Speaking of school choice, here’s the Washington Post’s Jay Mathews on President-elect Obama’s upcoming school selection.


Read it and then let me know: Could Mathews be any less critical? Jay regularly dodges any meaningful discussion of private-school choice reforms like vouchers while railing about such peripheral tweaks as increasing Advanced Placement offerings. Apparently, school-choice reforms don’t even rate when the incoming President—a choice opponent—is about to choose a school for his kids. Jay just happily discusses Mr. Obama’s impending decision with the friendly warmth of a helpful new neighbor, for all intents and purposes dodging not just the political implications of the President-elect choosing a private school for his own kids, but the exceptionalism that seems to be heading his way within the public-schooling system.


“One educational gem happens to be the closest public school to their new home,” Jay writes, after noting without a hint of reservation that the Obamas will probably choose the private Georgetown Day School. “Strong John Thomson Elementary School is at 1200 L St.

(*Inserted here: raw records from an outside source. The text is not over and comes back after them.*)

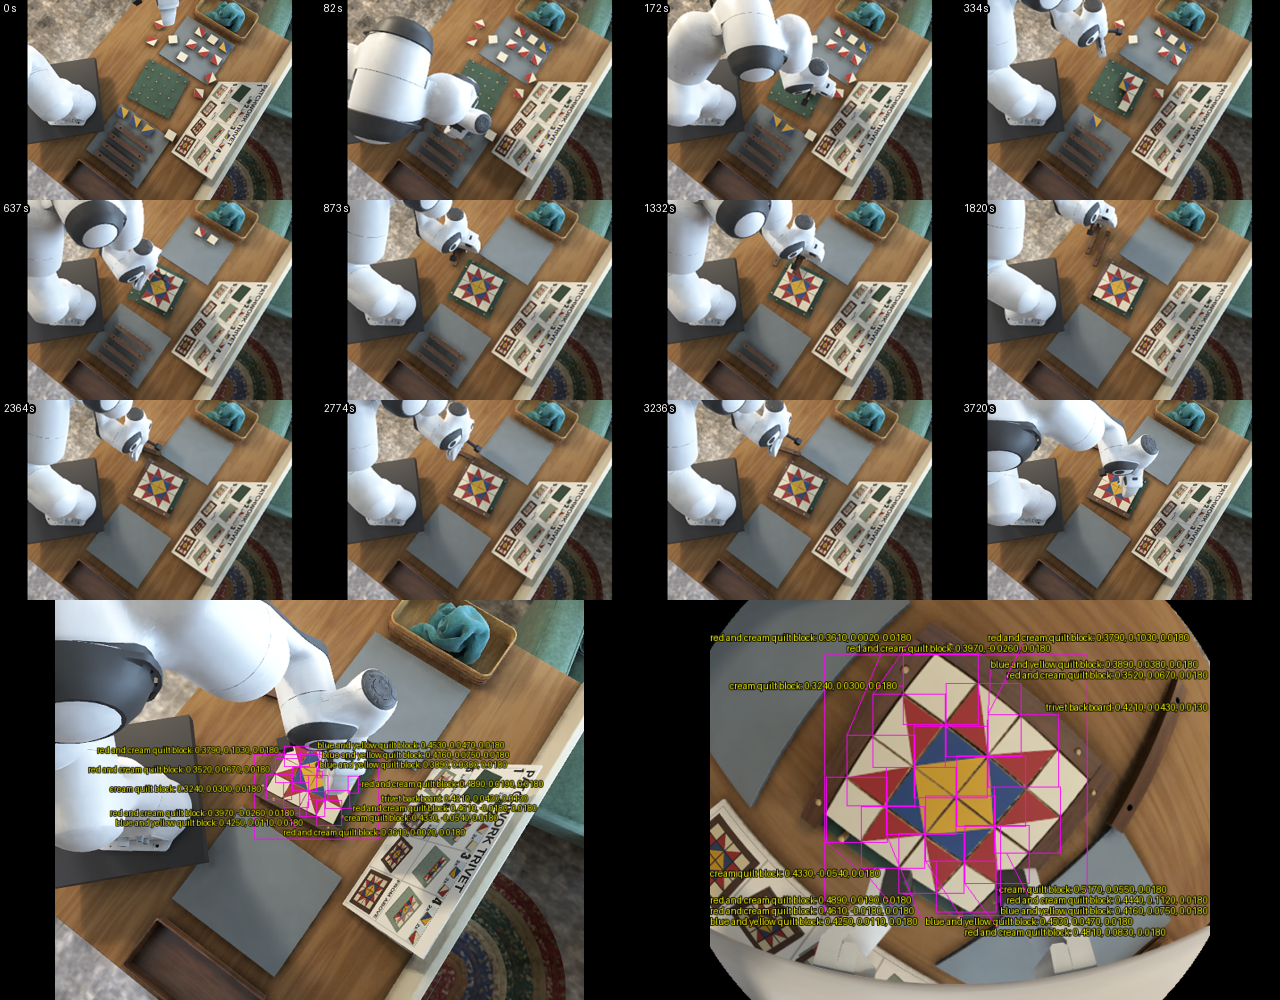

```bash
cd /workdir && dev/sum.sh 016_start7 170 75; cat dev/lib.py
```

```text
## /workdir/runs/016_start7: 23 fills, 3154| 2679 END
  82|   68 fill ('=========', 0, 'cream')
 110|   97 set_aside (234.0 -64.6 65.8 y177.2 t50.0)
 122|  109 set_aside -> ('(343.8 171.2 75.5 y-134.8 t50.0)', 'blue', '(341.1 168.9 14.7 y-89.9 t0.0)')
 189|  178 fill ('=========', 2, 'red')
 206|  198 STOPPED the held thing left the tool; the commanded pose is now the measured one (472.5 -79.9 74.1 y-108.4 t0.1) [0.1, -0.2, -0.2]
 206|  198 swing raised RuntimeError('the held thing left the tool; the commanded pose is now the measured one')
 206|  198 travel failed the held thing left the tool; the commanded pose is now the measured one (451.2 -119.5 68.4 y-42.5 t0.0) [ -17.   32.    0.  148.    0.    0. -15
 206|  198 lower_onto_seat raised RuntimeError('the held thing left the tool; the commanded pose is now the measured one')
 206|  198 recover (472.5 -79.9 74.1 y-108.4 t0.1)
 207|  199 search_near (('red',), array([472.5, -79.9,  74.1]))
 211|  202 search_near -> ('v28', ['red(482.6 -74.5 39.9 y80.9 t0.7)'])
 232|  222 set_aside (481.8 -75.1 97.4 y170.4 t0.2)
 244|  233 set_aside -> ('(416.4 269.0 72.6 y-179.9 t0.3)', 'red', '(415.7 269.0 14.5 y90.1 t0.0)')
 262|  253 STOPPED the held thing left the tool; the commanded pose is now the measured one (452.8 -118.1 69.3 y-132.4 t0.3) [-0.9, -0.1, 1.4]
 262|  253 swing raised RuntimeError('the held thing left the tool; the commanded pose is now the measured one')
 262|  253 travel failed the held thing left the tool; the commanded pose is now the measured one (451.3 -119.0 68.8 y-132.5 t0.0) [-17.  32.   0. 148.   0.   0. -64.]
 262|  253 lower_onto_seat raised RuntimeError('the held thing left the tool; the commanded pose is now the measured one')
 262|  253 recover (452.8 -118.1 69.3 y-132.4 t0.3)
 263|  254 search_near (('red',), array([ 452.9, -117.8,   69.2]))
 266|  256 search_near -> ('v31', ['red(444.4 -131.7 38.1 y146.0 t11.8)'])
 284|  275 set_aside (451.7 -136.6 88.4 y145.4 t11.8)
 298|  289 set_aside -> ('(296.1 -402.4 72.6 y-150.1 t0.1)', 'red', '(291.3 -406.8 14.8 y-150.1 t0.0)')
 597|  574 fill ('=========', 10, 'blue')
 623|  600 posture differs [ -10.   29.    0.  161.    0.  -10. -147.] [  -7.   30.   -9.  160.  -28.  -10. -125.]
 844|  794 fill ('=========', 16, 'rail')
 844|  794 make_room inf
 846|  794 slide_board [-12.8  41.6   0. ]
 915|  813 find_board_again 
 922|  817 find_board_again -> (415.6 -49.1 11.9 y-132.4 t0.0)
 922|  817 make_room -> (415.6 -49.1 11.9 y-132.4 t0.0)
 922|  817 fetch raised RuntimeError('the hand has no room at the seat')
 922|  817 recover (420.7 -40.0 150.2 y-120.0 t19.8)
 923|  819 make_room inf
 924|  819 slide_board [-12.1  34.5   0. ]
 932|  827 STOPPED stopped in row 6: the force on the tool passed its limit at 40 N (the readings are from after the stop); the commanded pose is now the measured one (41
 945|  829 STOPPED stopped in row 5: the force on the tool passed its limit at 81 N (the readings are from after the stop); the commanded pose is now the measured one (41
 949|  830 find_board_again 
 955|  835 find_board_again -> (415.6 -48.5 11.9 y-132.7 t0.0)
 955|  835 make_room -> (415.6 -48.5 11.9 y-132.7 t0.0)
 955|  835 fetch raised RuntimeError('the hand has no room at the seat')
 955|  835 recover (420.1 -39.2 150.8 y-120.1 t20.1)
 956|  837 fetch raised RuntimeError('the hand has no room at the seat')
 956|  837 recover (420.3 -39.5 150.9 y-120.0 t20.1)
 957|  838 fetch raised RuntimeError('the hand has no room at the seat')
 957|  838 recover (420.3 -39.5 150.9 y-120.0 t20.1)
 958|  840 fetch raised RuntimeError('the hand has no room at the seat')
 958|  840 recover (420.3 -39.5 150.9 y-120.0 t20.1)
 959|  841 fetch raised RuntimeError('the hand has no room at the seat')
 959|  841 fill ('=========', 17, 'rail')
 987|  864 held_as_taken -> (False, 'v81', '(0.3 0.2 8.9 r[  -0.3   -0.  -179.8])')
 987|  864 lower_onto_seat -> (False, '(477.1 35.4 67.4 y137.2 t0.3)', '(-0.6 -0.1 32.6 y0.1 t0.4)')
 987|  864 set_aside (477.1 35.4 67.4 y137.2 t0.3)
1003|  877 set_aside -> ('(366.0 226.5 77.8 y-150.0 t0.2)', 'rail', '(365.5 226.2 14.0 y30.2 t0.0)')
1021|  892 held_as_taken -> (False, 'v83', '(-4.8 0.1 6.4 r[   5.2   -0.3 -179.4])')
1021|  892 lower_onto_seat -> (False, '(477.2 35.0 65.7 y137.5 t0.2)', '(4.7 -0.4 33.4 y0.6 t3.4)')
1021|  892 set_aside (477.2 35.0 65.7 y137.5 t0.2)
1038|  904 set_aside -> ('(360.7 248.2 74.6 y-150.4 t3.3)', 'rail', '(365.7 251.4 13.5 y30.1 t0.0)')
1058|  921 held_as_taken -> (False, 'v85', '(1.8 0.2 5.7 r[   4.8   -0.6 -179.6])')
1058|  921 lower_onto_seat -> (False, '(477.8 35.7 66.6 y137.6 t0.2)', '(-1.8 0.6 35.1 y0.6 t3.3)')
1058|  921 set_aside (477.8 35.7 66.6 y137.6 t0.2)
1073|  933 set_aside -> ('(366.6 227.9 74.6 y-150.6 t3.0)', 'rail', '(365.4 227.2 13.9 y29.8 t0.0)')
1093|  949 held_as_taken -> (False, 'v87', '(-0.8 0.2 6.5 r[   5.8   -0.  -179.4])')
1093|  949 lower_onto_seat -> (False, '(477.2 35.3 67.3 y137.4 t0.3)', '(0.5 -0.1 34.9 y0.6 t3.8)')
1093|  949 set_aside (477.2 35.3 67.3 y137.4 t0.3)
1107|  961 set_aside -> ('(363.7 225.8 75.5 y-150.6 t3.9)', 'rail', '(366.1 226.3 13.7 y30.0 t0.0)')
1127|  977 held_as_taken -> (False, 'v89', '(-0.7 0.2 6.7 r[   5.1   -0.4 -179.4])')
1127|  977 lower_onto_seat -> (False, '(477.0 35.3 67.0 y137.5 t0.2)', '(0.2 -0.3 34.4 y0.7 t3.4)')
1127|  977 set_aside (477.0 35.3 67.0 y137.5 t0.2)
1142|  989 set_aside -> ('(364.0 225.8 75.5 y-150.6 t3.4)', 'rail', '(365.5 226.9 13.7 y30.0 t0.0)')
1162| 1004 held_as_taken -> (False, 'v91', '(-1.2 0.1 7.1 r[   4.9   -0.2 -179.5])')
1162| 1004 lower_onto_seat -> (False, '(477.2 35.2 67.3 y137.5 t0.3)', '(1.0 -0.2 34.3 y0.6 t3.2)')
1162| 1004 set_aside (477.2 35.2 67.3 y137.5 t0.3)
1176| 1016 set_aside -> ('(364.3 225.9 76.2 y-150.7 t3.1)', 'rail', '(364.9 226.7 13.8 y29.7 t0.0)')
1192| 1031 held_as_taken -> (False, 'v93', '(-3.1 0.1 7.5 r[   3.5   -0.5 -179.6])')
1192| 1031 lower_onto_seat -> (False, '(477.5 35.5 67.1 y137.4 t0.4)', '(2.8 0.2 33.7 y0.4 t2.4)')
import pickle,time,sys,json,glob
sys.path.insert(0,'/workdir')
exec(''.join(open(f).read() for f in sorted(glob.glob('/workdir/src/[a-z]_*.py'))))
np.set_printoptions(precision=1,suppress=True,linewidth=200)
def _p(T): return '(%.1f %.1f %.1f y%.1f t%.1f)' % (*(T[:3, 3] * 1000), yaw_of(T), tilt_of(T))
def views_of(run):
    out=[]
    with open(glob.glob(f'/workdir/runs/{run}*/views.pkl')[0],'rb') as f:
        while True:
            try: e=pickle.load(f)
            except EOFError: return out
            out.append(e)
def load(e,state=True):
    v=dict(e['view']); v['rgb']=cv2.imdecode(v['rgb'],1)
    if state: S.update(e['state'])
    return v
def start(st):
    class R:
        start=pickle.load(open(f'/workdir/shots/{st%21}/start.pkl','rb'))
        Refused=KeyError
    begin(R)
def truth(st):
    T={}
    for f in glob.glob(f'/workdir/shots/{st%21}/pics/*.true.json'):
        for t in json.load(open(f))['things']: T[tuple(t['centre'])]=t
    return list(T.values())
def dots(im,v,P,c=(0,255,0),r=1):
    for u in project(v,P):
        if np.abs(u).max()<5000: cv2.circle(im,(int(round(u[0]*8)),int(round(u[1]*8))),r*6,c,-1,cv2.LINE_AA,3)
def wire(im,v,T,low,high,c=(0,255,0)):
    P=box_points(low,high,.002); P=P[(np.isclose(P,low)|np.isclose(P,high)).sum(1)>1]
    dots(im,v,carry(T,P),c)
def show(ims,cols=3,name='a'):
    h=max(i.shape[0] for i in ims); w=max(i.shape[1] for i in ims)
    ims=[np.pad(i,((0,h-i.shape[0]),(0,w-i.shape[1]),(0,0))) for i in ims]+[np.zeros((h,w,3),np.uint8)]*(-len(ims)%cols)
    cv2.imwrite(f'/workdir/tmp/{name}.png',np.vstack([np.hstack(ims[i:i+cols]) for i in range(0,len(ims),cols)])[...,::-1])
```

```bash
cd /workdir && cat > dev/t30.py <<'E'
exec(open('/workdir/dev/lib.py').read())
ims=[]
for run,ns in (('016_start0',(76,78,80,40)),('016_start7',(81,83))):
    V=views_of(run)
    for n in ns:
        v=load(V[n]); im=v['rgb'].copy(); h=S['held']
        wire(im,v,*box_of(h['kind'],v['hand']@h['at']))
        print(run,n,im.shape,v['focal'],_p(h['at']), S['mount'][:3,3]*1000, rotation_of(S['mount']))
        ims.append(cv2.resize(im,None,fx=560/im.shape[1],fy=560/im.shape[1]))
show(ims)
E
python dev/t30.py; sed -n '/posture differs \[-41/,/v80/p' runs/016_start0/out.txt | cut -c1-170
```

NW, three-fifths of a mile from 1600 Pennsylvania Ave.”


There are a few minor problems, though, with getting into Thomson, problems that would be deal-killers for normal DC citizens. One is that “the White House is actually in the attendance area of the Francis-Stevens Educational Center.” President-elect Obama wouldn’t want to send his kids there, though, because “that is a recently merged school with a new principal.”


Another problem is that Strong John Thomson is, according to Mathews, “close to capacity.” But no worries. The principal “said she would have room after the holidays for a fifth-grader and a second-grader transferring from the Midwest.”


When the time finally comes for Mr. Obama to select a school for his kids, would it be too much to ask that the education columnist in the Washington Post not dodge the actual political implications of the decision? I know these kinds of decisions are too personal to listen to “kibitzing from outsiders,” but I’d sure hate for people to perceive some kind of a media bias.